The basic rule for CSE 100 is: Don't cheat. Instead, make use of the expertise of the CSE 100 staff to learn what you need to know to really do well in the course.
If you do cheat, we will enforce the UCSD Policy on Integrity of Scholarship (see the UCSD Academic Integrity website). This means: You will get an F in the course, and the Dean of your college will put you on probation or suspend you from UCSD.
What counts as cheating? In CSE 100, you can read books, surf the web, talk to your friends and the CSE 100 staff to get ideas for solving your programming assignment problems. However, you, or your 2-person team, must write your own solutions to your programming assignments. Using program code that someone else has written (unless they are in your team for that assignment, or the code was explicitly provided as part of the assignment), or providing program code to someone else not on your team, or turning in code that you have written with someone else not in your team, is cheating.

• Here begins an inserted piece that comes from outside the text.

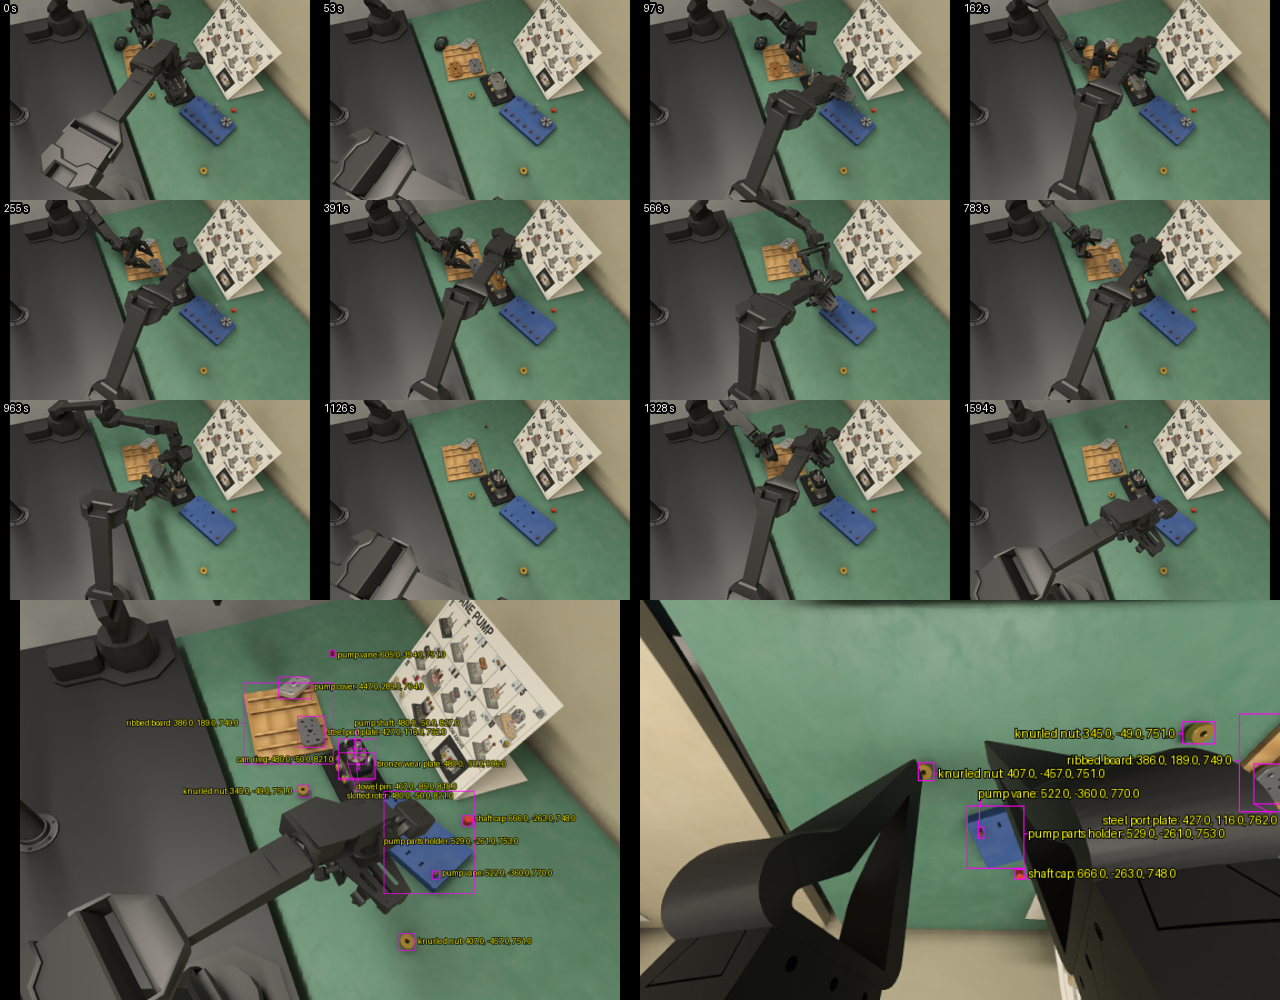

Yes, we do check every program that is turned in. WRITE YOUR OWN CODE.
To ensure you don't have a problem with this: Don't even look at or discuss another student's code, and don't let another student look at your code. Don't start with someone else's code and make changes to it, or in any way share code with other students.
Also, in CSE 100, you must write your own answers on the closed-book exams. Getting ansswers from someone else, or providing answers to someone else, is cheating.